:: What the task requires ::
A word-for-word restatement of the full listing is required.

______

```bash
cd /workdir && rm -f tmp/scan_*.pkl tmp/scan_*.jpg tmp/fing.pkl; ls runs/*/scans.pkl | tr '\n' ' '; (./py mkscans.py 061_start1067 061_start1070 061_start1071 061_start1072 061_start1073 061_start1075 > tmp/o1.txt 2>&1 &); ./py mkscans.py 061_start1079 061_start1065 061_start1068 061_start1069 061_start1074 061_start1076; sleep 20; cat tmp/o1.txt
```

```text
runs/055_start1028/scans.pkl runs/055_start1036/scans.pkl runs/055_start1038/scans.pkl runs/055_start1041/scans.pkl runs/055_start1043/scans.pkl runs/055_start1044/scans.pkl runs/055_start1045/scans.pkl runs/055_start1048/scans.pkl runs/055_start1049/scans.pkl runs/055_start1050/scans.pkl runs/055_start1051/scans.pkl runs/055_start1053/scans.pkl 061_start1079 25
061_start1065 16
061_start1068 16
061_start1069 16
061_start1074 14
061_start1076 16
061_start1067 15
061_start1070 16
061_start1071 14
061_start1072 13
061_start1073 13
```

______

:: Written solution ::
```bash
cd /workdir && rm -f tmp/scan_*.pkl tmp/scan_*.jpg tmp/fing.pkl; ls runs/*/scans.pkl | tr '\n' ' '; (./py mkscans.py 061_start1067 061_start1070 061_start1071 061_start1072 061_start1073 061_start1075 > tmp/o1.txt 2>&1 &); ./py mkscans.py 061_start1079 061_start1065 061_start1068 061_start1069 061_start1074 061_start1076; sleep 20; cat tmp/o1.txt
```

```text
runs/055_start1028/scans.pkl runs/055_start1036/scans.pkl runs/055_start1038/scans.pkl runs/055_start1041/scans.pkl runs/055_start1043/scans.pkl runs/055_start1044/scans.pkl runs/055_start1045/scans.pkl runs/055_start1048/scans.pkl runs/055_start1049/scans.pkl runs/055_start1050/scans.pkl runs/055_start1051/scans.pkl runs/055_start1053/scans.pkl 061_start1079 25
061_start1065 16
061_start1068 16
061_start1069 16
061_start1074 14
061_start1076 16
061_start1067 15
061_start1070 16
061_start1071 14
061_start1072 13
061_start1073 13
```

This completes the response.